Lender's FHA Twist Puts Investors Front and Center

For two years, Ideal Mortgage Bankers Ltd. has been using television infomercials and a toll-free number to market fixed-rate Federal Housing Administration refinancings as a way for homeowners to escape escalating adjustable-rate mortgage payments.

Now the Melville, N.Y., lender, which uses the brand name Lend America, is trying to reach troubled borrowers another way: through the holders of their current mortgages, who also worry about resets and want the loans refinanced.

Lend America said this week that it is marketing its services to Wall Street firms and hedge funds holding ARM portfolios. Such loans are hard to sell right now, so helping borrowers refinance is one of the few ways investors can cash out.

"Wall Street needs solutions because everything has seized up," said Michael Ashley, Lend America's chief business strategist. "They come to us and we contact all the performing mortgage holders and offer to refinance borrowers who may be upside-down on their mortgages. We can take them from an ARM to a 30-year fixed and knock money off their principal."

But the FHA "is not bailing out these hedge funds," Mr. Ashley said.

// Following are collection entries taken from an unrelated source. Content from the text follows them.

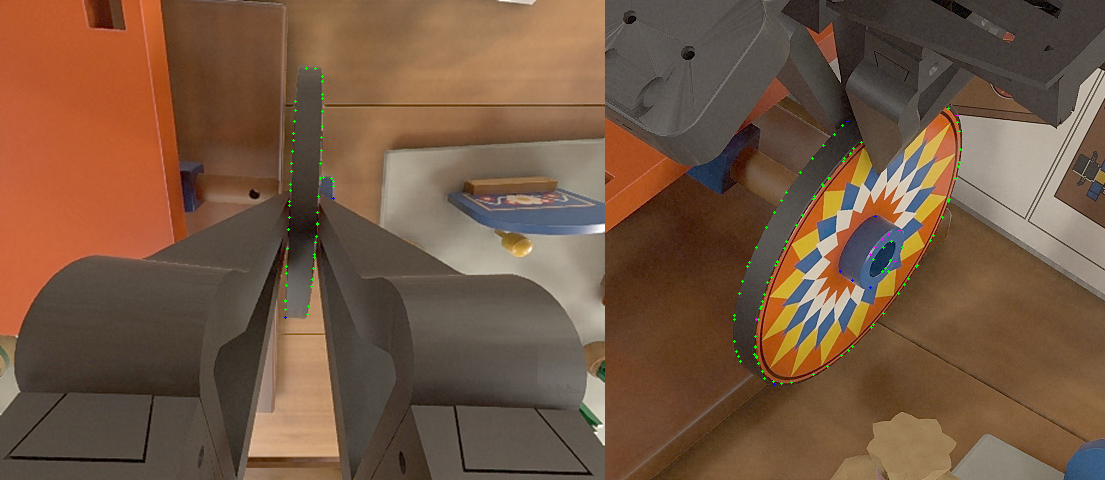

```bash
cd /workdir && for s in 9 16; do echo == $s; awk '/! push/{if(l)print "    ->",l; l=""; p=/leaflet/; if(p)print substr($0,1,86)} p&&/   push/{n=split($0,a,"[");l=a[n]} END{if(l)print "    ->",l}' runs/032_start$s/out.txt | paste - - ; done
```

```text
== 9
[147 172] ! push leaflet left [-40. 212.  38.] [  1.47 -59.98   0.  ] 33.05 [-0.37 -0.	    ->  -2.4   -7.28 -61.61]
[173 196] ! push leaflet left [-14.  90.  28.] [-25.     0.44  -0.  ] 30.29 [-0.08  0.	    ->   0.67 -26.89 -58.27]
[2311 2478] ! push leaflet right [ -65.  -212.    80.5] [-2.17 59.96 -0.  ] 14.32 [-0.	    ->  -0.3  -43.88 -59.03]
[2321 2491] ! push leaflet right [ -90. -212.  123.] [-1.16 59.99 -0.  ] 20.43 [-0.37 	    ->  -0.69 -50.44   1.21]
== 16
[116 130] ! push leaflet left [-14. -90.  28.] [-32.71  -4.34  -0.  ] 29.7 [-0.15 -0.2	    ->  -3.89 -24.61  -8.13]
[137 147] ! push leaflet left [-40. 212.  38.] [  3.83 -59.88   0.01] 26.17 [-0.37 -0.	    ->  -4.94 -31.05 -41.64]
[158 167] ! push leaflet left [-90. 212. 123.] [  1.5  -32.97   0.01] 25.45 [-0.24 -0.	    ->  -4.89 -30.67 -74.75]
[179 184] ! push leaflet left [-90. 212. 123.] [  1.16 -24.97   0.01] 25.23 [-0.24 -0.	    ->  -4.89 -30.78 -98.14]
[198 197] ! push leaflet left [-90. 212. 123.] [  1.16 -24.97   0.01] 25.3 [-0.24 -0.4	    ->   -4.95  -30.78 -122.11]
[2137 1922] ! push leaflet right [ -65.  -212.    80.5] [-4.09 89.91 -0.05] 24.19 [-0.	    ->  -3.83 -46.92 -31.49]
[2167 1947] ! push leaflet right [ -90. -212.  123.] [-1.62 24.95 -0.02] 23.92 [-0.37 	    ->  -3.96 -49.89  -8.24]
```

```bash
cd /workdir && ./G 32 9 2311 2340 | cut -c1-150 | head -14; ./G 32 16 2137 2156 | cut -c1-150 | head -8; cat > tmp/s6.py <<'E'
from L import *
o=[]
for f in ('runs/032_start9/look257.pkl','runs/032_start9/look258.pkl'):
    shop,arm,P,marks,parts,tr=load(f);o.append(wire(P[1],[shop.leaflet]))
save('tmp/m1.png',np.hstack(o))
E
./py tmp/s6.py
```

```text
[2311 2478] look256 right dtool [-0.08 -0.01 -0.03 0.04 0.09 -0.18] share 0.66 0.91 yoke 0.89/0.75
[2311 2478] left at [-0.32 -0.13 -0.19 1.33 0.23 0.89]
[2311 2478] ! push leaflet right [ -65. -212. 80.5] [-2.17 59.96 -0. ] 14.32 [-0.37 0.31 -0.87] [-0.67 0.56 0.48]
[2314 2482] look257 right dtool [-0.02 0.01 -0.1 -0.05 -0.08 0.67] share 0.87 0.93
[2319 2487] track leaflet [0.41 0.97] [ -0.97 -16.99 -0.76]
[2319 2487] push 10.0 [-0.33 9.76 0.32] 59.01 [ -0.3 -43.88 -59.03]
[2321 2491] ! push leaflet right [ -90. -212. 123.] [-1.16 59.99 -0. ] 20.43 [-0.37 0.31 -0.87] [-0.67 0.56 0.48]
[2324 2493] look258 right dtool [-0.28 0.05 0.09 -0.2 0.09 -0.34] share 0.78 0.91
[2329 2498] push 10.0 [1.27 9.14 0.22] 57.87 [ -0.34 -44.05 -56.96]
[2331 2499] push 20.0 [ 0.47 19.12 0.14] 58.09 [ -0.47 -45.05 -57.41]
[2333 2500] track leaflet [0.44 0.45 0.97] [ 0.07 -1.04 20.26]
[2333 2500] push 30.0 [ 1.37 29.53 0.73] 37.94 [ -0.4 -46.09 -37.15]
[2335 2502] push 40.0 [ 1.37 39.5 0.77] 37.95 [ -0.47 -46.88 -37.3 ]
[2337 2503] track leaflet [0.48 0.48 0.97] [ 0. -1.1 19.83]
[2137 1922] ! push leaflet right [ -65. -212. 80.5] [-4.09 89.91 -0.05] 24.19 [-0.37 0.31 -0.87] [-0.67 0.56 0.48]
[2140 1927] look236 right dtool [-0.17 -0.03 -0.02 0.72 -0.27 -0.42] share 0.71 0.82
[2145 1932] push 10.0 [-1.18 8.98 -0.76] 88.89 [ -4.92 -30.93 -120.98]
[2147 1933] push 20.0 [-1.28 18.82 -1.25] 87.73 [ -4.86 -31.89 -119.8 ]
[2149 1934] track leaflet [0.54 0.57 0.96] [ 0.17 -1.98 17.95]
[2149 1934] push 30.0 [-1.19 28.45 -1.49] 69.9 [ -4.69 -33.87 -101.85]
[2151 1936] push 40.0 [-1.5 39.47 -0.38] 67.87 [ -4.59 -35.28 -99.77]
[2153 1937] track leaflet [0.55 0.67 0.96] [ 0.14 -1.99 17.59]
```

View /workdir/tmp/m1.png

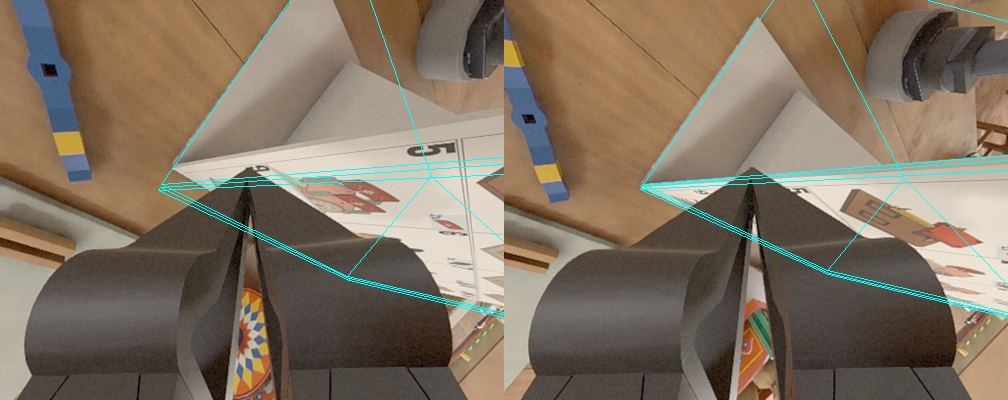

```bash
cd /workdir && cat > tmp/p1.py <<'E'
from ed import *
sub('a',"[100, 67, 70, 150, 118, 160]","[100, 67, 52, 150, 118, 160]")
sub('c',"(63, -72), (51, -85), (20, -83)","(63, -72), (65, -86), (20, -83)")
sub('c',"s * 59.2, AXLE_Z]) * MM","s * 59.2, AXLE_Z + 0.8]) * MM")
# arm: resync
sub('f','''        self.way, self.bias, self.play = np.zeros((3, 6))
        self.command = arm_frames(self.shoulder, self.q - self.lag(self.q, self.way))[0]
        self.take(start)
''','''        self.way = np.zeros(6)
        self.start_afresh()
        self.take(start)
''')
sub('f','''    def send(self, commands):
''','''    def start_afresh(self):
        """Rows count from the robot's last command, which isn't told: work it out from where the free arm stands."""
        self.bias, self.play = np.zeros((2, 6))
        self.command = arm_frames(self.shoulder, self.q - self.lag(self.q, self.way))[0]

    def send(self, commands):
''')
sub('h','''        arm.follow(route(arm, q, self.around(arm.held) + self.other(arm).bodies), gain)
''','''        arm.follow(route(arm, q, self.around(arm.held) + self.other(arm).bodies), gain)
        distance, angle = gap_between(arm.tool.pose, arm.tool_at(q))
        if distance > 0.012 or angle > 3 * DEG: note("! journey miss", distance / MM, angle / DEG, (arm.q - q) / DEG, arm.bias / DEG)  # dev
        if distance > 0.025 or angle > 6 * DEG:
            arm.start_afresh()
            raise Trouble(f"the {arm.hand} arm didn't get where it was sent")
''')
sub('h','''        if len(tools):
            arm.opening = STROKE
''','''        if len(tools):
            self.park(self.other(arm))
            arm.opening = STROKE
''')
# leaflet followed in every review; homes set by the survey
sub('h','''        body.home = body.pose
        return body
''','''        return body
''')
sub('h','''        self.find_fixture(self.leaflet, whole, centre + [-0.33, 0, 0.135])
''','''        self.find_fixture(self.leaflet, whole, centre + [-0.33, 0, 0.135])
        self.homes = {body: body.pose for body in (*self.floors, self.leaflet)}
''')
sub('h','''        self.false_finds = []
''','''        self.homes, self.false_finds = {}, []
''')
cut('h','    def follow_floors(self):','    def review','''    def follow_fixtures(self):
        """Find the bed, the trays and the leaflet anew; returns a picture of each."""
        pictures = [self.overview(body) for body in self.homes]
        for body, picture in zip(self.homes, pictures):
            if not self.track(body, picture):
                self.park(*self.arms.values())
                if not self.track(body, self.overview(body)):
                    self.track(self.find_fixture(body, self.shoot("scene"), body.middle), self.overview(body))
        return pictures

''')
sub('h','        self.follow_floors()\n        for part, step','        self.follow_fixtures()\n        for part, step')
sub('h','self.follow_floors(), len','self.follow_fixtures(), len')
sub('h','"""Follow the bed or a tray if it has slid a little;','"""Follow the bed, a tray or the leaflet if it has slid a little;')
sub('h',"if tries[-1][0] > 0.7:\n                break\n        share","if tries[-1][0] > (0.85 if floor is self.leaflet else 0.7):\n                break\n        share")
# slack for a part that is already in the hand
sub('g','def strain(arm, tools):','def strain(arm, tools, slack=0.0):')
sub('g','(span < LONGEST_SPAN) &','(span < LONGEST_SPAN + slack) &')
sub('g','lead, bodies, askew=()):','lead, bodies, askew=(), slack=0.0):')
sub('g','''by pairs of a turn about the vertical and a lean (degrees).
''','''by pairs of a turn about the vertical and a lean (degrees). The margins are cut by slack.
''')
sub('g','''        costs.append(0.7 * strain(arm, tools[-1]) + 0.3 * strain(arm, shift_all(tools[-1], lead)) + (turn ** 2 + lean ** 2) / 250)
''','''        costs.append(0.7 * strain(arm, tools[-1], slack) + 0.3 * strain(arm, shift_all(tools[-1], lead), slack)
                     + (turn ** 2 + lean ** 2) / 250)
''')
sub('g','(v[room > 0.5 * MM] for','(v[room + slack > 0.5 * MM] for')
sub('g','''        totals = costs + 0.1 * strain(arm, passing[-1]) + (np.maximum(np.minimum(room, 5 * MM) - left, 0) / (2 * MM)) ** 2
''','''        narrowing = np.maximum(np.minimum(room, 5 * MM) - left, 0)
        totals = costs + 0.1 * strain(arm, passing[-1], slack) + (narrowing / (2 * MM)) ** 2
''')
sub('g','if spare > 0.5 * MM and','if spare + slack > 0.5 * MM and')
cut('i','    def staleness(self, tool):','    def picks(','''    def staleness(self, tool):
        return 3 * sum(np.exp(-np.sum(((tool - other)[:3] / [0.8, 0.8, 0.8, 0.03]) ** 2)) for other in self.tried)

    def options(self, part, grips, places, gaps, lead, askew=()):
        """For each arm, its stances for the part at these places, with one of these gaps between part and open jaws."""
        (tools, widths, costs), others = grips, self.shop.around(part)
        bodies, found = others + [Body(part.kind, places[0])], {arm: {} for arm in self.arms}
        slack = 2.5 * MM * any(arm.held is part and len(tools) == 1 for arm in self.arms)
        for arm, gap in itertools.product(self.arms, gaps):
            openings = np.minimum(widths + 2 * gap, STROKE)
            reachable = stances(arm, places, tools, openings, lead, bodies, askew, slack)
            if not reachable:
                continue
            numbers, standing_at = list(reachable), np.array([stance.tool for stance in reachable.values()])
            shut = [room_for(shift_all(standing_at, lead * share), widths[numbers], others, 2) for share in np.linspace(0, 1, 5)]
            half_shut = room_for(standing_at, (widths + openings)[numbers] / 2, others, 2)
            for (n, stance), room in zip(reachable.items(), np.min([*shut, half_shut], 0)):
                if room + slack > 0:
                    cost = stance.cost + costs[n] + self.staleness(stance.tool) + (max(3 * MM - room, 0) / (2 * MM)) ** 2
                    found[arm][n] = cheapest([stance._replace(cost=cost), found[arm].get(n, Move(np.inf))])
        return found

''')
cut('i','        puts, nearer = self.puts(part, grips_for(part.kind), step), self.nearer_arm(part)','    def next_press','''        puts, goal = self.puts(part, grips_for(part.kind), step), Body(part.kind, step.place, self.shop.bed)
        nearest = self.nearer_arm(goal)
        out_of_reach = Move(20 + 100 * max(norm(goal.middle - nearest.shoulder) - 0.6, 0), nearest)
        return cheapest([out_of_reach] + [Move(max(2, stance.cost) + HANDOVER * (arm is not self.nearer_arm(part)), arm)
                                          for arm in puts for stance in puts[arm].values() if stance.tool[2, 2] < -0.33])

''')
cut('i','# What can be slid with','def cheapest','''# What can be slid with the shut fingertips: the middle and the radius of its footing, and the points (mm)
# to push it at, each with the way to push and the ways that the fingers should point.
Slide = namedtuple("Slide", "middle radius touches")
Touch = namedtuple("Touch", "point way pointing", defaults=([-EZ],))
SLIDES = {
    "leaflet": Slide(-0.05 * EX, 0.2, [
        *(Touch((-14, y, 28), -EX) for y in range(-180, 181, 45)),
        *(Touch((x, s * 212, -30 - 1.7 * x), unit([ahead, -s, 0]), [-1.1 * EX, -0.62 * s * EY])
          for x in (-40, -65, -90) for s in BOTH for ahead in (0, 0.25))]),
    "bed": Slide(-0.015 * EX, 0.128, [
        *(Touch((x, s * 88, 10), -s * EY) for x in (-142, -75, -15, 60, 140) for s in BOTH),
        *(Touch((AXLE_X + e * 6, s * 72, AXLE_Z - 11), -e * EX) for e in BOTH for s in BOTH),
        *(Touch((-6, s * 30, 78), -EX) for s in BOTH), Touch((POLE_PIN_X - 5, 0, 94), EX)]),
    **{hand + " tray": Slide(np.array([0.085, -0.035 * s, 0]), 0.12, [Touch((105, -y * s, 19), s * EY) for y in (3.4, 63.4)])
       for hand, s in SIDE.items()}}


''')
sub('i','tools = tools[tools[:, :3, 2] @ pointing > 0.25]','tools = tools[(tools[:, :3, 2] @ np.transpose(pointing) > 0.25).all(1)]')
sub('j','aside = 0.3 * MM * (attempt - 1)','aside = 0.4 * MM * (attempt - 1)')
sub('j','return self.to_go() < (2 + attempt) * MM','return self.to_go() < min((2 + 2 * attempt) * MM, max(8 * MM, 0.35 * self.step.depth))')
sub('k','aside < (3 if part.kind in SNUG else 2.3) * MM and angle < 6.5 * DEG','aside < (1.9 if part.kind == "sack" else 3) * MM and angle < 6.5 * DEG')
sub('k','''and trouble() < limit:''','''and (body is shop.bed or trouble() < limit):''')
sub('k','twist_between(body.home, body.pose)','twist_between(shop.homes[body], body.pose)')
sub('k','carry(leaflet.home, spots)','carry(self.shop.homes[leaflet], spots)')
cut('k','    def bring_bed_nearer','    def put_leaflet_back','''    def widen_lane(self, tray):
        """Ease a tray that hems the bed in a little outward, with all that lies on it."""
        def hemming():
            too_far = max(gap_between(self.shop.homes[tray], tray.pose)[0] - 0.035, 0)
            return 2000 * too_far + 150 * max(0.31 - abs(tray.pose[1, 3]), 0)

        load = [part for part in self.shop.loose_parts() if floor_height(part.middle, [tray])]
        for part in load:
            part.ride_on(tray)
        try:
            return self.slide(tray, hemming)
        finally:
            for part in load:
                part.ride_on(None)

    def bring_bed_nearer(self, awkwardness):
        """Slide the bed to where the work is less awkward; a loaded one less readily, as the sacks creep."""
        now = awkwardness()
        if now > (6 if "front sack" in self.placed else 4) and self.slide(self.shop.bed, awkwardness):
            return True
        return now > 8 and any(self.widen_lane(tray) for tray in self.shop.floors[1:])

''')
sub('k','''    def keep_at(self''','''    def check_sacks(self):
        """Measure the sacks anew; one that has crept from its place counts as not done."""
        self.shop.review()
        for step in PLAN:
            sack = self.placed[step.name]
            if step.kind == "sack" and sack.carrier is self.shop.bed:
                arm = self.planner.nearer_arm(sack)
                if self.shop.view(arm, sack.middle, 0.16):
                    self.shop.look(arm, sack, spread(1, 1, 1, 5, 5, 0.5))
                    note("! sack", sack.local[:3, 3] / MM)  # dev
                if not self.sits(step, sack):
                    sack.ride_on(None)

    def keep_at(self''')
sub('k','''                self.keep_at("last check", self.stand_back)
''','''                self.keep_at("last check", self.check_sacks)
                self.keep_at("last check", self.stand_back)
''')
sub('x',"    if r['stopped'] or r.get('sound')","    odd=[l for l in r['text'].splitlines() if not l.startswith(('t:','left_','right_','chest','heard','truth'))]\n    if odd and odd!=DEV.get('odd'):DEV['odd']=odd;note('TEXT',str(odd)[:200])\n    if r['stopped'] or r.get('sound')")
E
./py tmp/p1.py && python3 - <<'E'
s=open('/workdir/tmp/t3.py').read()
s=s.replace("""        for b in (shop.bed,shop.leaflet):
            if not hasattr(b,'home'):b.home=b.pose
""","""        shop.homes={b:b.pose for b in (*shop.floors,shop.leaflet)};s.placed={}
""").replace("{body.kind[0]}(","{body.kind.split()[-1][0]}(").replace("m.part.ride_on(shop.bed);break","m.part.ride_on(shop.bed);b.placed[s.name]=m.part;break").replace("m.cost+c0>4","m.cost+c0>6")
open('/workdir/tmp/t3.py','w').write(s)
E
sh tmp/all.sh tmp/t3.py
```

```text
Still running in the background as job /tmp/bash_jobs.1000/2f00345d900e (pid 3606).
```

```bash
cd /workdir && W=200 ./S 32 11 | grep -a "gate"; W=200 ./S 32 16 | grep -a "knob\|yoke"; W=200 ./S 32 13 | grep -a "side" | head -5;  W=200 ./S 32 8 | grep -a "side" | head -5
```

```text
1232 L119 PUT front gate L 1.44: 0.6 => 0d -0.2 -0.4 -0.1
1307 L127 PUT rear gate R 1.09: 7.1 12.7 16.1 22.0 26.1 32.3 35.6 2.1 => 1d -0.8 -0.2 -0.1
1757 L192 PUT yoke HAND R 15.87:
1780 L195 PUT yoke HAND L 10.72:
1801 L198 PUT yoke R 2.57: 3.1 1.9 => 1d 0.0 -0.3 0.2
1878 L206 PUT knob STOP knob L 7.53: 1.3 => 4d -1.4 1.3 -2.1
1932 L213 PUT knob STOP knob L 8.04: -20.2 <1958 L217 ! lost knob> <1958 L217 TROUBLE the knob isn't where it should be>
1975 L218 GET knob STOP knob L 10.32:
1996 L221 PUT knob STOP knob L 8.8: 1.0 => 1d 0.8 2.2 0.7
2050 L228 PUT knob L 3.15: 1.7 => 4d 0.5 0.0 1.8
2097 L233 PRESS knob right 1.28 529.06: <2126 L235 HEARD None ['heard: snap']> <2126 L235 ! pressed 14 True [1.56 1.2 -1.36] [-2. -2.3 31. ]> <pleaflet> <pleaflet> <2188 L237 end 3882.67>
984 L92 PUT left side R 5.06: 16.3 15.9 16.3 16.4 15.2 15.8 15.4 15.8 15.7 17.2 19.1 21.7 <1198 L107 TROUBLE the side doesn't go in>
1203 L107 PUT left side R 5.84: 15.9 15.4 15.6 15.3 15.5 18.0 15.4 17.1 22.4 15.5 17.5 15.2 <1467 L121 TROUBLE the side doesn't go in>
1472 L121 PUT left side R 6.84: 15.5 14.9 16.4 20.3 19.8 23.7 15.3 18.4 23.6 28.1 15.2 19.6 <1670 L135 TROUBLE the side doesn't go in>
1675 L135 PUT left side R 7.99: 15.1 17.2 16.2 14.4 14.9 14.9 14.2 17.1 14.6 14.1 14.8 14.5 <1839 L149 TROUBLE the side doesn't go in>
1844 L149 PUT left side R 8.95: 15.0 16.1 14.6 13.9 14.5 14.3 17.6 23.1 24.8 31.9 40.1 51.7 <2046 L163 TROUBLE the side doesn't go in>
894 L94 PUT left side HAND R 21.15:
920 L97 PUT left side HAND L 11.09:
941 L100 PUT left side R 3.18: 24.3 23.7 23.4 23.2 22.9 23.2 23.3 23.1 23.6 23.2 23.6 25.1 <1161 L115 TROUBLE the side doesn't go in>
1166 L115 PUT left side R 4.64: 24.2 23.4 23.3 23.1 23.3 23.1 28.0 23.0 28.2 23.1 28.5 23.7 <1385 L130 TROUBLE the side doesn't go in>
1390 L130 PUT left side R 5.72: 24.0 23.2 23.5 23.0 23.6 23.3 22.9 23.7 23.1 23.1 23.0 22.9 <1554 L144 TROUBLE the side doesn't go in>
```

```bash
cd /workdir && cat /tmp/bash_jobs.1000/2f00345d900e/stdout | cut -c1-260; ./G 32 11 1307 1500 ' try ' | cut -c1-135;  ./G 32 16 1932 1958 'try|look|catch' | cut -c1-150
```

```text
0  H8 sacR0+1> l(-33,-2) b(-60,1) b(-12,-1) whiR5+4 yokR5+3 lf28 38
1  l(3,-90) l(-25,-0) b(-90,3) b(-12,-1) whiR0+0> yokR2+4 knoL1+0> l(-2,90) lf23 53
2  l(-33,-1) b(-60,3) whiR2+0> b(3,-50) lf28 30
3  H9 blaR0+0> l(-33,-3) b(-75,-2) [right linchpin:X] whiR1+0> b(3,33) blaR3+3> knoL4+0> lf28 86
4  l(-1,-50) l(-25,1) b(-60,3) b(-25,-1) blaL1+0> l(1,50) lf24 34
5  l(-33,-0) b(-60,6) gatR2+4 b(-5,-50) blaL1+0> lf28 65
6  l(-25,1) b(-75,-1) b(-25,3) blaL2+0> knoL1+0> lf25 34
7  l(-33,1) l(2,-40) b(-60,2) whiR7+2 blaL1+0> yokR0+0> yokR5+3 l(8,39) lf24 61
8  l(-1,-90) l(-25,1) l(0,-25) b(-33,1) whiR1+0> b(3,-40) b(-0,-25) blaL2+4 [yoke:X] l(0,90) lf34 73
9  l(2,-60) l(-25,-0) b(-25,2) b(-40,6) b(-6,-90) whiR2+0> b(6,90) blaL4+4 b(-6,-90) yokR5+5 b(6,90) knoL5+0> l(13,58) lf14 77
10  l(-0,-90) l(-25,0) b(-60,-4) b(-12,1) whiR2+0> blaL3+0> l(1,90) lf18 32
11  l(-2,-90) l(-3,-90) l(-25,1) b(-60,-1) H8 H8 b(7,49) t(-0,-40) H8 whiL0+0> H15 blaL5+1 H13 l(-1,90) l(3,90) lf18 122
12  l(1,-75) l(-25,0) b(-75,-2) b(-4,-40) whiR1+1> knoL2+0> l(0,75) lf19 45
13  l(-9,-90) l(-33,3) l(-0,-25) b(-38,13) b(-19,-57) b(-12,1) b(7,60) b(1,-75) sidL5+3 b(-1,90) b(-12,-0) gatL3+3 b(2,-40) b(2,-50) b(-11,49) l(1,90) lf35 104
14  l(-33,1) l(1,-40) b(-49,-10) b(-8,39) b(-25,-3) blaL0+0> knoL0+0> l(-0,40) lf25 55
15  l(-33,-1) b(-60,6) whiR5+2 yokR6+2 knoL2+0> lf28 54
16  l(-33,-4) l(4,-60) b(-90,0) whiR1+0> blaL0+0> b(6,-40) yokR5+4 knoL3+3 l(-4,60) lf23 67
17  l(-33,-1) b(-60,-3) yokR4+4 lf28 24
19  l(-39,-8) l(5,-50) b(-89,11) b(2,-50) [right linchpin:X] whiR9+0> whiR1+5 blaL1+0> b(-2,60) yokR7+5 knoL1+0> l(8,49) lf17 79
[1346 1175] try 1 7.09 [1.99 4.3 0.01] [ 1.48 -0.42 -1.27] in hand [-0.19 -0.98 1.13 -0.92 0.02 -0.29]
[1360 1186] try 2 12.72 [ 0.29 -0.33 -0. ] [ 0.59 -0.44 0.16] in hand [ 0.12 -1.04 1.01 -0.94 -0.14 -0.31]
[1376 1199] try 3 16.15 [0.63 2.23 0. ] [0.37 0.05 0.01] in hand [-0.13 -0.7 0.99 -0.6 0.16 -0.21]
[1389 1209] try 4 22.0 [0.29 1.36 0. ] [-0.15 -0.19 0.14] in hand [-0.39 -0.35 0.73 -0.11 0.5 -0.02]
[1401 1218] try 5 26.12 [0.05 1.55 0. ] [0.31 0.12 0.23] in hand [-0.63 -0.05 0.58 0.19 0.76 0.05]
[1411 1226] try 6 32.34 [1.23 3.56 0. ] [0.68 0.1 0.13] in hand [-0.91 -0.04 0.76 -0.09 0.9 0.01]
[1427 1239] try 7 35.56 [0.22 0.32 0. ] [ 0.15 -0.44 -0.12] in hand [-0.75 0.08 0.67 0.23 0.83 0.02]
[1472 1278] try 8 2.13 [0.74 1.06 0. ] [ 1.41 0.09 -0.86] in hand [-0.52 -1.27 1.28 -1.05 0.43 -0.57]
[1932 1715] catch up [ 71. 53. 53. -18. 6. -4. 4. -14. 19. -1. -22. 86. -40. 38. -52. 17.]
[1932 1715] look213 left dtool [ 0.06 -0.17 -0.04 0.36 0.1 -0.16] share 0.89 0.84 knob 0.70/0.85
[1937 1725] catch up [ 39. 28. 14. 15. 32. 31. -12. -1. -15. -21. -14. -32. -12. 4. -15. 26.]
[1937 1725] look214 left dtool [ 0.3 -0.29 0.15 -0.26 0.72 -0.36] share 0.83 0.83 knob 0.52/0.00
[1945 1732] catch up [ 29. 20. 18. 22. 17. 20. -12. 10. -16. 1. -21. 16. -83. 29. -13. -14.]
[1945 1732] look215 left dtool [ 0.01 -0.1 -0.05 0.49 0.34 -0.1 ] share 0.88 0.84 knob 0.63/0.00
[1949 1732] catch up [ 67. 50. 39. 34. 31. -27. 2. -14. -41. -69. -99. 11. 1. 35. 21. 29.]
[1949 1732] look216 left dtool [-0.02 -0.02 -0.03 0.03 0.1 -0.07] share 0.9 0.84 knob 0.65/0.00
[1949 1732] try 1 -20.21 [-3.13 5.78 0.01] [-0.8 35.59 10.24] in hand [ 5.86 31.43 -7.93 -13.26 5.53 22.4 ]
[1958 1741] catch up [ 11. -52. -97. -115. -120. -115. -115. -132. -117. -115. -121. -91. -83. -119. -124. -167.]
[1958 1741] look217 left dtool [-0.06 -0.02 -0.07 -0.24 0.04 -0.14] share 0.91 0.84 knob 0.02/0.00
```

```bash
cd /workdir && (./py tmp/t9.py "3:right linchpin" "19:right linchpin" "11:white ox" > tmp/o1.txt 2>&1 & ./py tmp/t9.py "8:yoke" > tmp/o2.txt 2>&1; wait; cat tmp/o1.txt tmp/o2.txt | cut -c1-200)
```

The original sellers of such distressed loans — large banks and Wall Street investment firms — have already "taken the loss," by unloading their portfolios at deep discounts, he said.

Since hedge funds and other buyers of "scratch-and-dent" loans typically purchase portfolios at pennies on the dollar, they have enough wiggle room to forgive a portion of a borrower's debt or waive prepayment penalties, Mr. Ashley said.

The FHA is one of the "vehicles to get the economy going," he said.

(The housing legislation enacted this year calls for the FHA to provide $300 billion of refinancing assistance to borrowers who owe more than their homes are now worth.)

The direct-to-investor strategy is not new. National Bank of Kansas City, a $963 million-asset Overland Park, Kan., unit of Ameri-National Corp., began approaching noteholders in May, identifying current borrowers with ARMs that could be refinanced into FHA loans.

In April, Agire Mortgage Corp. of Orange, Calif., began marketing the services of its advisory unit, Edge Mortgage Advisory Corp., to hedge funds and financial institutions. One of those services helps refinance borrowers into FHA products by contacting the borrowers and determining their eligibility.

James Frischling, Agire's co-president, said Lend America is trying to "close the circle" by going directly to both consumers and investors.

"Just having the borrower say they want to be part of a HUD loan does not determine that a new loan is going to get issued," he said. "It's not that easy."

Simply reaching troubled borrowers is still one of the biggest challenges, Mr. Frischling said, and "once you reach them, you have to figure out if refinancing is even an option."

Less than 10% of the loans "are going to prove to be refinanceable," he said, and investors still need to get information on the other 80% to 90%.

Mr. Ashley estimated that 20% of the borrowers in distressed portfolios are current on their ARMs and qualify for FHA refis.

A former race car driver, he said he changed Lend America's business model in 2006 after realizing "the subprime market was not good for the consumer" and "the bubble was ready to burst."

The privately held company bought the toll-free line 1-800-FHA-FIXED and started the direct-to-consumer channel. Over the last two years its work force has more than doubled, to 550. According to the company, production volume more than doubled from a year earlier in the first half, to $721 million.

In June the company, which is licensed in 42 states, became an approved issuer of mortgage-backed securities guaranteed by the Government National Mortgage Association. Mr. Ashley said this lets it bypass large loan aggregators and perform its own underwriting rather than use the aggregators' minimum credit score, typically 580.

Lend America stopped originating loans through brokers in August. "I don't think the risk is manageable" in that channel, Mr. Ashley said.

For its newest channel the company took out a full-page ad Wednesday in The Wall Street Journal that stated: "Let the professionals unlock the cash in your mortgage portfolio."